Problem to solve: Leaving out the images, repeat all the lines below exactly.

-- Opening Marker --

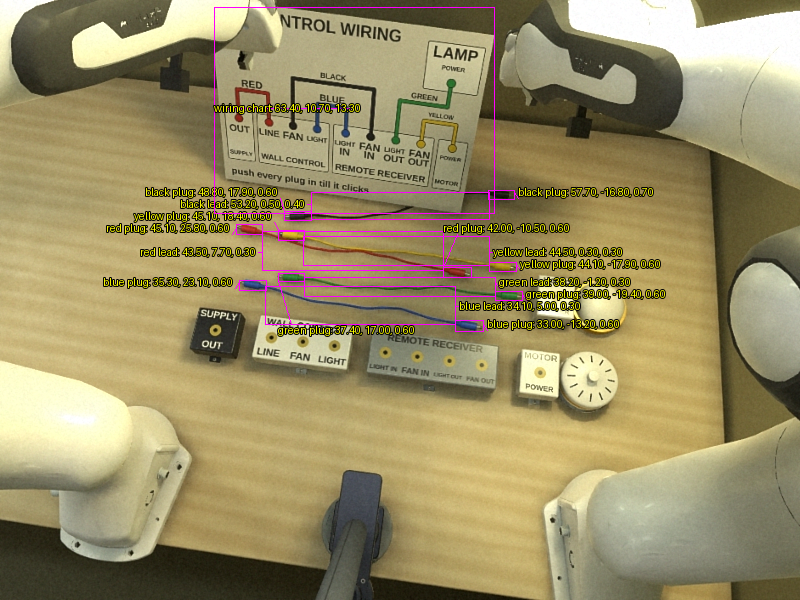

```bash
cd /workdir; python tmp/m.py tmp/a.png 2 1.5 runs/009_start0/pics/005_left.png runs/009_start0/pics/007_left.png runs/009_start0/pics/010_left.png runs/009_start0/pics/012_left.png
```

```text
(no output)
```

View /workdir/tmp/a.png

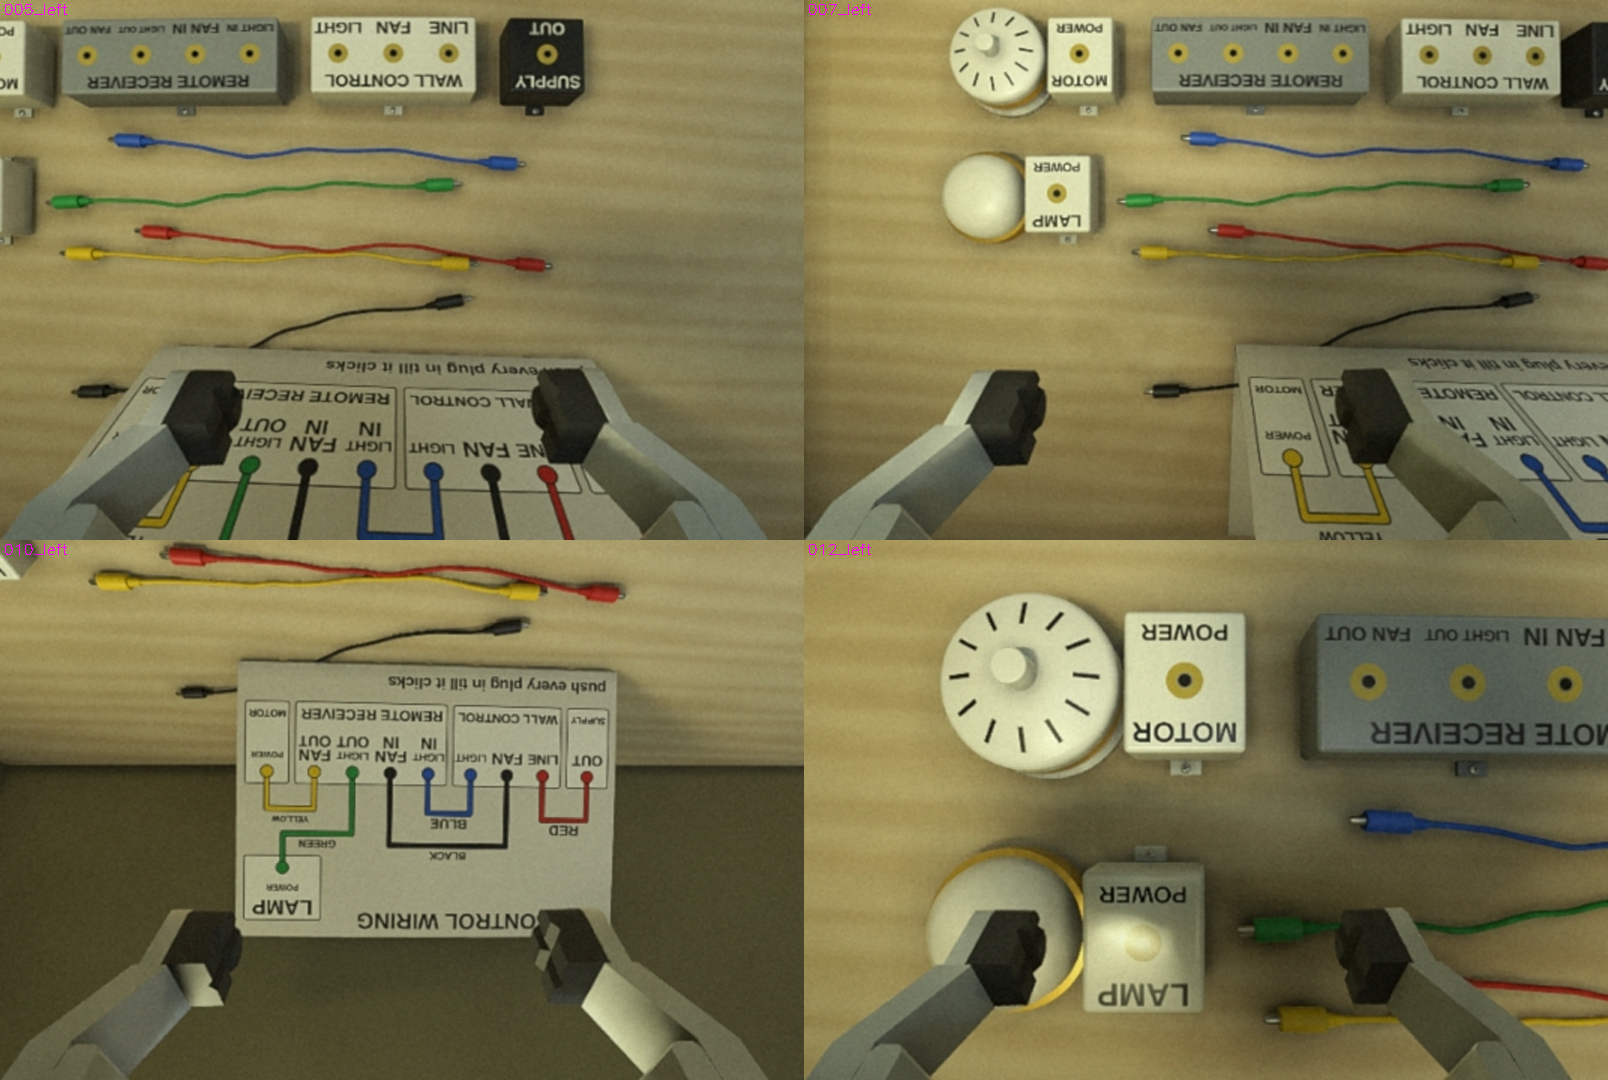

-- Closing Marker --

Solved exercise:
```bash
cd /workdir; python tmp/m.py tmp/a.png 2 1.5 runs/009_start0/pics/005_left.png runs/009_start0/pics/007_left.png runs/009_start0/pics/010_left.png runs/009_start0/pics/012_left.png
```

```text
(no output)
```

View /workdir/tmp/a.png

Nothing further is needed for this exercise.